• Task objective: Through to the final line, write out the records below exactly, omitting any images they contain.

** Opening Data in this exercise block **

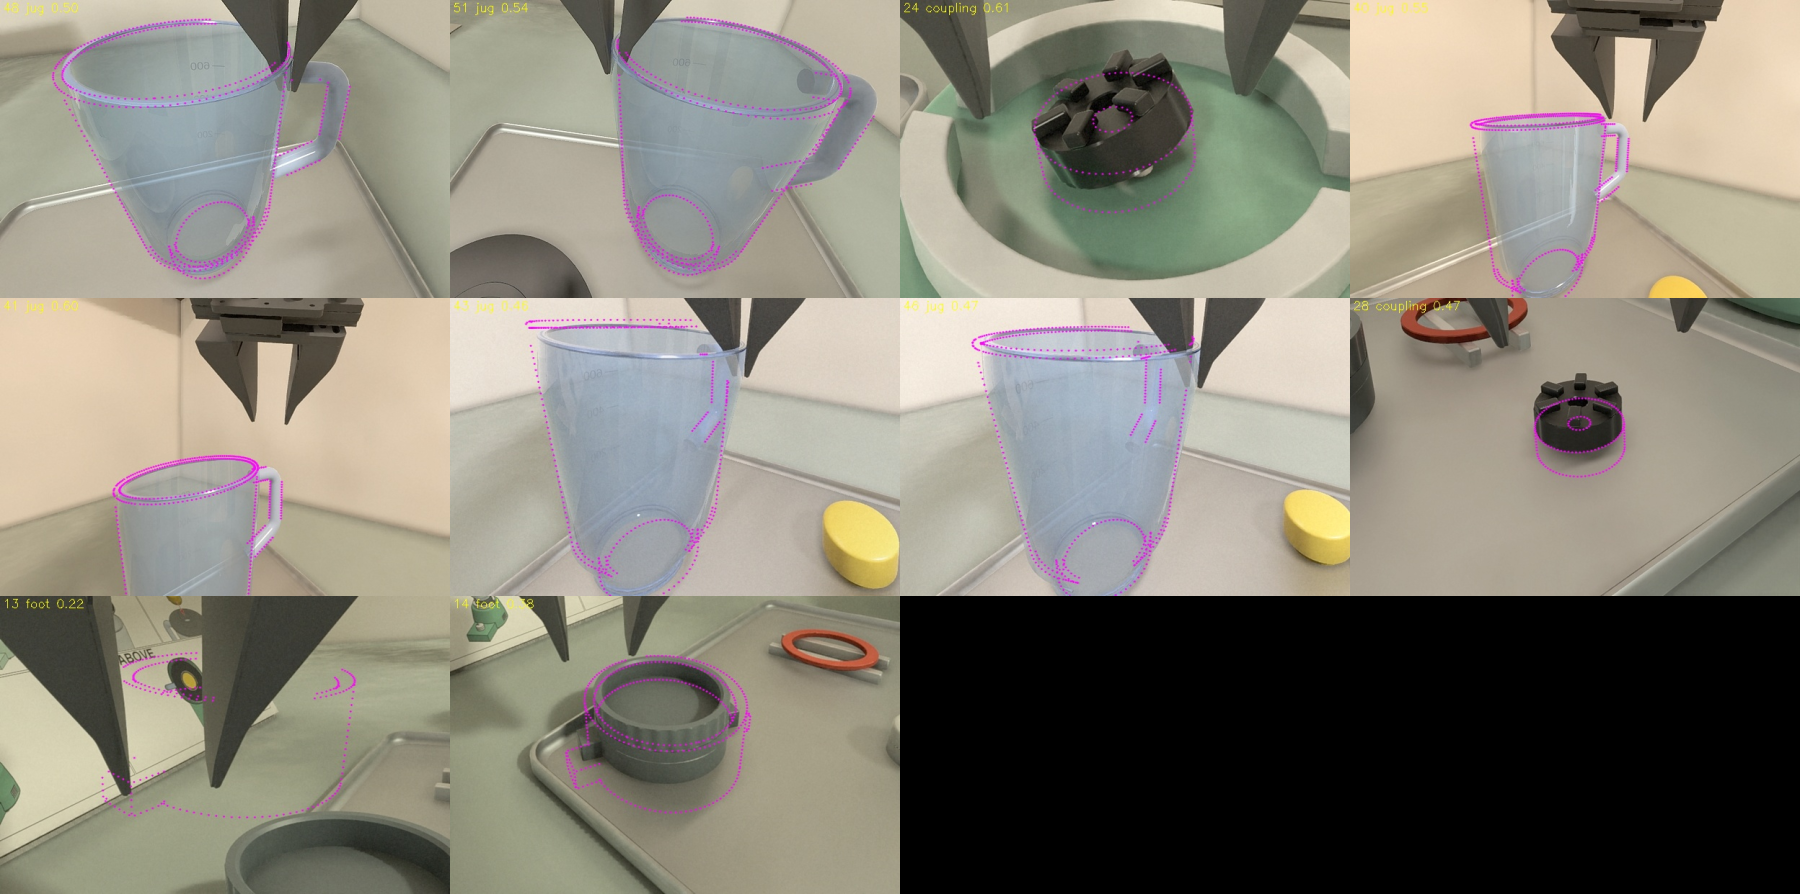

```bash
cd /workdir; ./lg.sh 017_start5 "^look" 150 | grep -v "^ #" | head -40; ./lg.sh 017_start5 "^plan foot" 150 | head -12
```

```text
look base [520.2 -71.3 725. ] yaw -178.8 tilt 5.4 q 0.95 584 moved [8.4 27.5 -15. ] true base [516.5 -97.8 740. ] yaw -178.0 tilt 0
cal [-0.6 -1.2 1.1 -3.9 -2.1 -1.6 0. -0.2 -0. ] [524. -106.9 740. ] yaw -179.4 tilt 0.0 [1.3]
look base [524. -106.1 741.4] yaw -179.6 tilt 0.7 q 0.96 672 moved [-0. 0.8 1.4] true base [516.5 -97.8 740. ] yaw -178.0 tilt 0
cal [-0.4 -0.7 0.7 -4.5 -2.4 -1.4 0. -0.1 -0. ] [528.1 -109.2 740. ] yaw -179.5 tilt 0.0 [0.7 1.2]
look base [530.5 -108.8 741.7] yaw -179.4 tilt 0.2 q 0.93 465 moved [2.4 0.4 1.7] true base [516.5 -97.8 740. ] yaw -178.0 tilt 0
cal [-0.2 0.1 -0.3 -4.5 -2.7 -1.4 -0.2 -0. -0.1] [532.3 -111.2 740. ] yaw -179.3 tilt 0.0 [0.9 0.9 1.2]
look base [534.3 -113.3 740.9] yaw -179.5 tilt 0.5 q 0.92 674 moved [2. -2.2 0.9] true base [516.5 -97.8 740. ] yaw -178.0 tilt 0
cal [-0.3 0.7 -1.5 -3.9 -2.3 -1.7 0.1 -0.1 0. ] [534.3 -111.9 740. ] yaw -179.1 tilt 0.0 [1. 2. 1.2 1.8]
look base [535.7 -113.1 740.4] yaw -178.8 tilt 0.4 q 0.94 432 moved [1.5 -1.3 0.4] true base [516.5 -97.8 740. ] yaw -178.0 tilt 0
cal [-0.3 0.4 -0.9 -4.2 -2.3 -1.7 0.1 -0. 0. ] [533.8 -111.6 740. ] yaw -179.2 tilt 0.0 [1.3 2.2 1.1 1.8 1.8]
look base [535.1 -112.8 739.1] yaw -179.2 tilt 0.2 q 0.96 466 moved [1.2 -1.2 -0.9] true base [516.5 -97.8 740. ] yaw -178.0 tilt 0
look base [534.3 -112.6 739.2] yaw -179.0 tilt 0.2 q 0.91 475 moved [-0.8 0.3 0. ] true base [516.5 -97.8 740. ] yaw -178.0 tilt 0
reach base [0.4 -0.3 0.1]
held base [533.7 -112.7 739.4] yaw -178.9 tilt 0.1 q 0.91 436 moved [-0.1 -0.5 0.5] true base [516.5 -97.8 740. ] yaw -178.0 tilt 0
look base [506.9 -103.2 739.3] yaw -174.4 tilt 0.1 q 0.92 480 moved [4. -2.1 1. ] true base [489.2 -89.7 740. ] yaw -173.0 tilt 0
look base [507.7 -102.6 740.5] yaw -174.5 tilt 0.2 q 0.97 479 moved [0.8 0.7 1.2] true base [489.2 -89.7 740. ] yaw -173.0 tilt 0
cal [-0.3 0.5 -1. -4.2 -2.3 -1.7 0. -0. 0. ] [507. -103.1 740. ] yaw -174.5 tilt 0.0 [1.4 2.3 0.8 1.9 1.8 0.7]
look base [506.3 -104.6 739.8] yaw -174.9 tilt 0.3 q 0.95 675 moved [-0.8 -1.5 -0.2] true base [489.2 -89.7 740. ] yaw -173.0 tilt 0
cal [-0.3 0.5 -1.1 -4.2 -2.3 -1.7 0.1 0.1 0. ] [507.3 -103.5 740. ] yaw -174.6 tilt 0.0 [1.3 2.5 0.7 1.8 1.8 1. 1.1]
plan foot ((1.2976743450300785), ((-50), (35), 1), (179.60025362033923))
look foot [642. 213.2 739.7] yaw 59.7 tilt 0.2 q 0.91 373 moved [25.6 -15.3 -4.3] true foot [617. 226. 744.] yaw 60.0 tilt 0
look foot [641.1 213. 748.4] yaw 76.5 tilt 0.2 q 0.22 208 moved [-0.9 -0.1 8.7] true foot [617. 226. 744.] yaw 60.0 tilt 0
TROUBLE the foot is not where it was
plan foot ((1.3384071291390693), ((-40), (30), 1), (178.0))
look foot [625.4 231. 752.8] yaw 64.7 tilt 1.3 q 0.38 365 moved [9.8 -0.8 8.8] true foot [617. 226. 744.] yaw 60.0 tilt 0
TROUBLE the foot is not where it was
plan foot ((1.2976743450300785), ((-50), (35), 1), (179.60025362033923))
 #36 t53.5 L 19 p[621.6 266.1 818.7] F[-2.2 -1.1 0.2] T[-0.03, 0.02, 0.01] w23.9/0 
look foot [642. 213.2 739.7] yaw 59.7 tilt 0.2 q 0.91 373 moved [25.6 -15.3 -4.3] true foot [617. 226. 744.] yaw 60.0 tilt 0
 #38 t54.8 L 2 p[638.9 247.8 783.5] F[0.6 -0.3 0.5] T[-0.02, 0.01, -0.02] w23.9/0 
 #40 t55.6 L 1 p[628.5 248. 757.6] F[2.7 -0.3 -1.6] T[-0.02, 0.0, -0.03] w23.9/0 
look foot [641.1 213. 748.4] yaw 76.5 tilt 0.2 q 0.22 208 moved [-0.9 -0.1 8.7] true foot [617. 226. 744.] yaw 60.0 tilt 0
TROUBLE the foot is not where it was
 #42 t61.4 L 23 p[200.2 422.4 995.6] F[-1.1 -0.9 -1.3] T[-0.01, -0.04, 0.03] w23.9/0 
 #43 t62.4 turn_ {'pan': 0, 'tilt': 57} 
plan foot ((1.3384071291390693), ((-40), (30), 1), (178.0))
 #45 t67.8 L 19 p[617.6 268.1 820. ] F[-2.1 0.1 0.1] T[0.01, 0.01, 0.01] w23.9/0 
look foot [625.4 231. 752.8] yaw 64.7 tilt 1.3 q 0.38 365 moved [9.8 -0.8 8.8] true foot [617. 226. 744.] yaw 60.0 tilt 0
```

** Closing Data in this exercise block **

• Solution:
```bash
cd /workdir; ./lg.sh 017_start5 "^look" 150 | grep -v "^ #" | head -40; ./lg.sh 017_start5 "^plan foot" 150 | head -12
```

```text
look base [520.2 -71.3 725. ] yaw -178.8 tilt 5.4 q 0.95 584 moved [8.4 27.5 -15. ] true base [516.5 -97.8 740. ] yaw -178.0 tilt 0
cal [-0.6 -1.2 1.1 -3.9 -2.1 -1.6 0. -0.2 -0. ] [524. -106.9 740. ] yaw -179.4 tilt 0.0 [1.3]
look base [524. -106.1 741.4] yaw -179.6 tilt 0.7 q 0.96 672 moved [-0. 0.8 1.4] true base [516.5 -97.8 740. ] yaw -178.0 tilt 0
cal [-0.4 -0.7 0.7 -4.5 -2.4 -1.4 0. -0.1 -0. ] [528.1 -109.2 740. ] yaw -179.5 tilt 0.0 [0.7 1.2]
look base [530.5 -108.8 741.7] yaw -179.4 tilt 0.2 q 0.93 465 moved [2.4 0.4 1.7] true base [516.5 -97.8 740. ] yaw -178.0 tilt 0
cal [-0.2 0.1 -0.3 -4.5 -2.7 -1.4 -0.2 -0. -0.1] [532.3 -111.2 740. ] yaw -179.3 tilt 0.0 [0.9 0.9 1.2]
look base [534.3 -113.3 740.9] yaw -179.5 tilt 0.5 q 0.92 674 moved [2. -2.2 0.9] true base [516.5 -97.8 740. ] yaw -178.0 tilt 0
cal [-0.3 0.7 -1.5 -3.9 -2.3 -1.7 0.1 -0.1 0. ] [534.3 -111.9 740. ] yaw -179.1 tilt 0.0 [1. 2. 1.2 1.8]
look base [535.7 -113.1 740.4] yaw -178.8 tilt 0.4 q 0.94 432 moved [1.5 -1.3 0.4] true base [516.5 -97.8 740. ] yaw -178.0 tilt 0
cal [-0.3 0.4 -0.9 -4.2 -2.3 -1.7 0.1 -0. 0. ] [533.8 -111.6 740. ] yaw -179.2 tilt 0.0 [1.3 2.2 1.1 1.8 1.8]
look base [535.1 -112.8 739.1] yaw -179.2 tilt 0.2 q 0.96 466 moved [1.2 -1.2 -0.9] true base [516.5 -97.8 740. ] yaw -178.0 tilt 0
look base [534.3 -112.6 739.2] yaw -179.0 tilt 0.2 q 0.91 475 moved [-0.8 0.3 0. ] true base [516.5 -97.8 740. ] yaw -178.0 tilt 0
reach base [0.4 -0.3 0.1]
held base [533.7 -112.7 739.4] yaw -178.9 tilt 0.1 q 0.91 436 moved [-0.1 -0.5 0.5] true base [516.5 -97.8 740. ] yaw -178.0 tilt 0
look base [506.9 -103.2 739.3] yaw -174.4 tilt 0.1 q 0.92 480 moved [4. -2.1 1. ] true base [489.2 -89.7 740. ] yaw -173.0 tilt 0
look base [507.7 -102.6 740.5] yaw -174.5 tilt 0.2 q 0.97 479 moved [0.8 0.7 1.2] true base [489.2 -89.7 740. ] yaw -173.0 tilt 0
cal [-0.3 0.5 -1. -4.2 -2.3 -1.7 0. -0. 0. ] [507. -103.1 740. ] yaw -174.5 tilt 0.0 [1.4 2.3 0.8 1.9 1.8 0.7]
look base [506.3 -104.6 739.8] yaw -174.9 tilt 0.3 q 0.95 675 moved [-0.8 -1.5 -0.2] true base [489.2 -89.7 740. ] yaw -173.0 tilt 0
cal [-0.3 0.5 -1.1 -4.2 -2.3 -1.7 0.1 0.1 0. ] [507.3 -103.5 740. ] yaw -174.6 tilt 0.0 [1.3 2.5 0.7 1.8 1.8 1. 1.1]
plan foot ((1.2976743450300785), ((-50), (35), 1), (179.60025362033923))
look foot [642. 213.2 739.7] yaw 59.7 tilt 0.2 q 0.91 373 moved [25.6 -15.3 -4.3] true foot [617. 226. 744.] yaw 60.0 tilt 0
look foot [641.1 213. 748.4] yaw 76.5 tilt 0.2 q 0.22 208 moved [-0.9 -0.1 8.7] true foot [617. 226. 744.] yaw 60.0 tilt 0
TROUBLE the foot is not where it was
plan foot ((1.3384071291390693), ((-40), (30), 1), (178.0))
look foot [625.4 231. 752.8] yaw 64.7 tilt 1.3 q 0.38 365 moved [9.8 -0.8 8.8] true foot [617. 226. 744.] yaw 60.0 tilt 0
TROUBLE the foot is not where it was
plan foot ((1.2976743450300785), ((-50), (35), 1), (179.60025362033923))
 #36 t53.5 L 19 p[621.6 266.1 818.7] F[-2.2 -1.1 0.2] T[-0.03, 0.02, 0.01] w23.9/0 
look foot [642. 213.2 739.7] yaw 59.7 tilt 0.2 q 0.91 373 moved [25.6 -15.3 -4.3] true foot [617. 226. 744.] yaw 60.0 tilt 0
 #38 t54.8 L 2 p[638.9 247.8 783.5] F[0.6 -0.3 0.5] T[-0.02, 0.01, -0.02] w23.9/0 
 #40 t55.6 L 1 p[628.5 248. 757.6] F[2.7 -0.3 -1.6] T[-0.02, 0.0, -0.03] w23.9/0 
look foot [641.1 213. 748.4] yaw 76.5 tilt 0.2 q 0.22 208 moved [-0.9 -0.1 8.7] true foot [617. 226. 744.] yaw 60.0 tilt 0
TROUBLE the foot is not where it was
 #42 t61.4 L 23 p[200.2 422.4 995.6] F[-1.1 -0.9 -1.3] T[-0.01, -0.04, 0.03] w23.9/0 
 #43 t62.4 turn_ {'pan': 0, 'tilt': 57} 
plan foot ((1.3384071291390693), ((-40), (30), 1), (178.0))
 #45 t67.8 L 19 p[617.6 268.1 820. ] F[-2.1 0.1 0.1] T[0.01, 0.01, 0.01] w23.9/0 
look foot [625.4 231. 752.8] yaw 64.7 tilt 1.3 q 0.38 365 moved [9.8 -0.8 8.8] true foot [617. 226. 744.] yaw 60.0 tilt 0
```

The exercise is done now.